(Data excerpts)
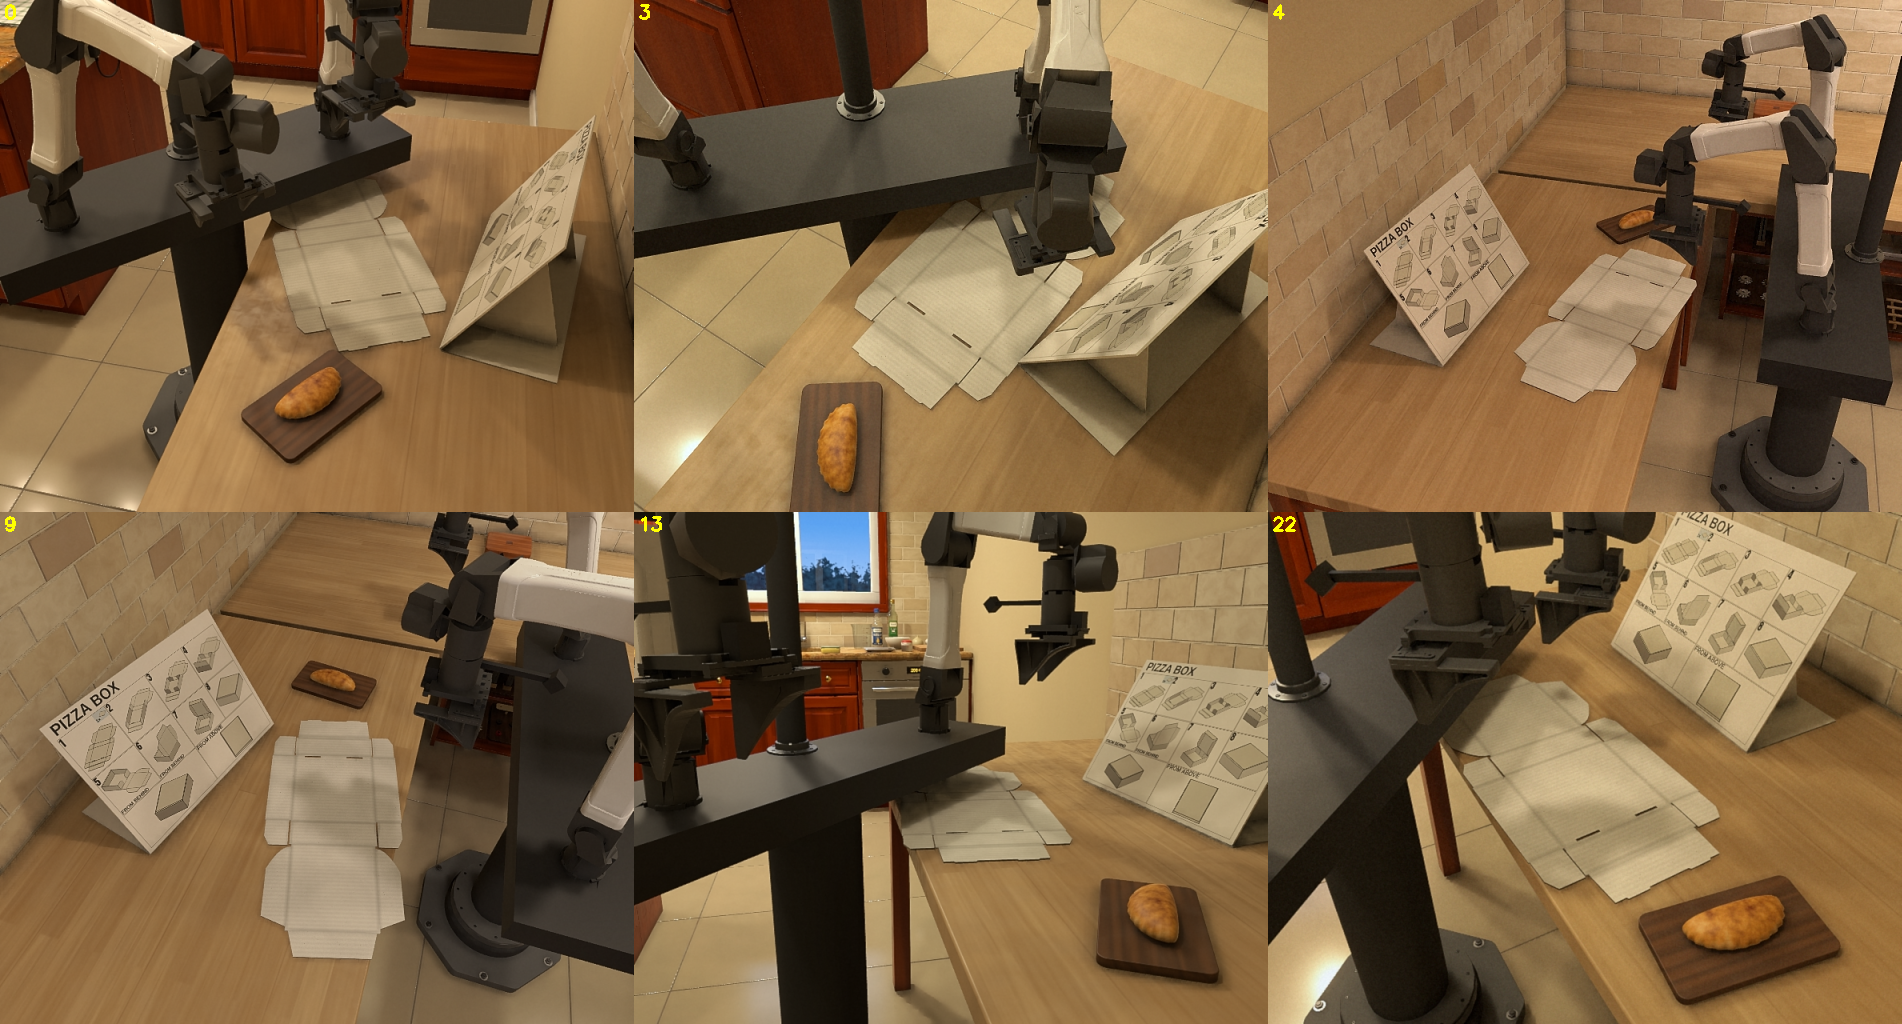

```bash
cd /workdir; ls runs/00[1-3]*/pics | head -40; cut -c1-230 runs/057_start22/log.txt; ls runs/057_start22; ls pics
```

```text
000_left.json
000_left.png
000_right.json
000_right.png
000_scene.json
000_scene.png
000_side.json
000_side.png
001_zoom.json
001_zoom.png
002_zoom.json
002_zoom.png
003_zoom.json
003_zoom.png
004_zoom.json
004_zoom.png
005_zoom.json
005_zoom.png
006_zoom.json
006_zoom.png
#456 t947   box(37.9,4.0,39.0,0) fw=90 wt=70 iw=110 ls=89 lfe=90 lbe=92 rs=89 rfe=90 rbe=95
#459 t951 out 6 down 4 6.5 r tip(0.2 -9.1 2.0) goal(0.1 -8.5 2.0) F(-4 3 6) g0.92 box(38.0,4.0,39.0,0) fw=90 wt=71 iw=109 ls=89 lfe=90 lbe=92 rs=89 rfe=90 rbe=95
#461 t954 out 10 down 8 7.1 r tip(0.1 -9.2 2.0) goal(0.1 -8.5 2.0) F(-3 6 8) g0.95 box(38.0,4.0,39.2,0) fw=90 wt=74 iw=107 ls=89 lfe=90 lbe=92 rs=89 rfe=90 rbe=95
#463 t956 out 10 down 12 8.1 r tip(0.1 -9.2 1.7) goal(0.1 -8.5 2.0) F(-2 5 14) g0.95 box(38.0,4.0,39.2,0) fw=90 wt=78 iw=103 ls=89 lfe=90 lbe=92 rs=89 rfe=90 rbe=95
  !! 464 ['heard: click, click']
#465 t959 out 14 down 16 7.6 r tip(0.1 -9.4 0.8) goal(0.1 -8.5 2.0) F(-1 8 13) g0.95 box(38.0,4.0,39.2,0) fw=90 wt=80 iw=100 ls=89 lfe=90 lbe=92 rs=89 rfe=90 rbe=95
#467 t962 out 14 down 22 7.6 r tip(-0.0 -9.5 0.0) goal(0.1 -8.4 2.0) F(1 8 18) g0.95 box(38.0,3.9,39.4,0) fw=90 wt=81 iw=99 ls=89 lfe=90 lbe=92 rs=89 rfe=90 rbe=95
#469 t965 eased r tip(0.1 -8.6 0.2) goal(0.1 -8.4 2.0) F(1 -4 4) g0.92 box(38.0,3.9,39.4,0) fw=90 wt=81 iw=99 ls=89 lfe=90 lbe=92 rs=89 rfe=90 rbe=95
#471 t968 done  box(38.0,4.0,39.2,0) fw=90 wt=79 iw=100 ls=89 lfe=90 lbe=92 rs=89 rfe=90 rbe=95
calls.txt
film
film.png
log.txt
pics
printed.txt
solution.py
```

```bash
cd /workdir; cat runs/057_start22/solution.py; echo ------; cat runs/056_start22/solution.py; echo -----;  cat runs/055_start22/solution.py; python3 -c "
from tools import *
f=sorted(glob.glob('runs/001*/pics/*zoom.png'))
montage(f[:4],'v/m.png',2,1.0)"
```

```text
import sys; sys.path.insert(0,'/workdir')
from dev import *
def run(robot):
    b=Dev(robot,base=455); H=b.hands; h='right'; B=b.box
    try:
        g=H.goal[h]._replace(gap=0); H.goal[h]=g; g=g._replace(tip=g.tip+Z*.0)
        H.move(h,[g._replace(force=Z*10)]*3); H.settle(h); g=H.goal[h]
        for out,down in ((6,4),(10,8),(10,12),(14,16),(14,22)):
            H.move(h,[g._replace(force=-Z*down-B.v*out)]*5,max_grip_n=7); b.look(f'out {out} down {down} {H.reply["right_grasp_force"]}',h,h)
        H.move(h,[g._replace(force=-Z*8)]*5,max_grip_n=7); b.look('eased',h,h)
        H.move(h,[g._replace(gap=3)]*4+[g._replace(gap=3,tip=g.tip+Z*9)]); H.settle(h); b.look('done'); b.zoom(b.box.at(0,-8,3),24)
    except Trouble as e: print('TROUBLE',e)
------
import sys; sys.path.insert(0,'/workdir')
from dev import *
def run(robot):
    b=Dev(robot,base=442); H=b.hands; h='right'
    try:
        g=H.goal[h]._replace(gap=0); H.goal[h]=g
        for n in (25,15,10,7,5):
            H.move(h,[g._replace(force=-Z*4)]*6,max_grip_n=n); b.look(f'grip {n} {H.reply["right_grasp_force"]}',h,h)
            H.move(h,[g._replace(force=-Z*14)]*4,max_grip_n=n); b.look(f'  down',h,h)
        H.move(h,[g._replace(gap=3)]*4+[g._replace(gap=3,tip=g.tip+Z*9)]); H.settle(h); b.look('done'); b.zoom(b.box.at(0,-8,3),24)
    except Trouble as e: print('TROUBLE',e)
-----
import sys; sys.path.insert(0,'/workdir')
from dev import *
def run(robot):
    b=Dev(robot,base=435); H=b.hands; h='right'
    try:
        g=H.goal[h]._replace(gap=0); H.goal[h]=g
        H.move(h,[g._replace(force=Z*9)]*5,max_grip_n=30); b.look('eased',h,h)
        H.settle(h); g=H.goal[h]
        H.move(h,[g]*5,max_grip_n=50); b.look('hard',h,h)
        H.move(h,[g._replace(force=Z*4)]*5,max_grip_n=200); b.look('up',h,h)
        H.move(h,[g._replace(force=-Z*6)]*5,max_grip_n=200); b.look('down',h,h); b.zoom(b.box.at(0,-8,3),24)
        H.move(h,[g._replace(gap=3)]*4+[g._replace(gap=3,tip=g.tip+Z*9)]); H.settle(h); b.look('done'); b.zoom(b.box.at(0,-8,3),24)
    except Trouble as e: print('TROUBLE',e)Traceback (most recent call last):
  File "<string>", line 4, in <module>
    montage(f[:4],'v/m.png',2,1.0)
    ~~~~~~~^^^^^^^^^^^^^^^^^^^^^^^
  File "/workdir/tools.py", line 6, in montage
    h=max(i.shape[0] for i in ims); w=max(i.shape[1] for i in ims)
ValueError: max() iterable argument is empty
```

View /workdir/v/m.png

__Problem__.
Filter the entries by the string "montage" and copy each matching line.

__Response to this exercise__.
montage(f[:4],'v/m.png',2,1.0)"
    montage(f[:4],'v/m.png',2,1.0)
  File "/workdir/tools.py", line 6, in montage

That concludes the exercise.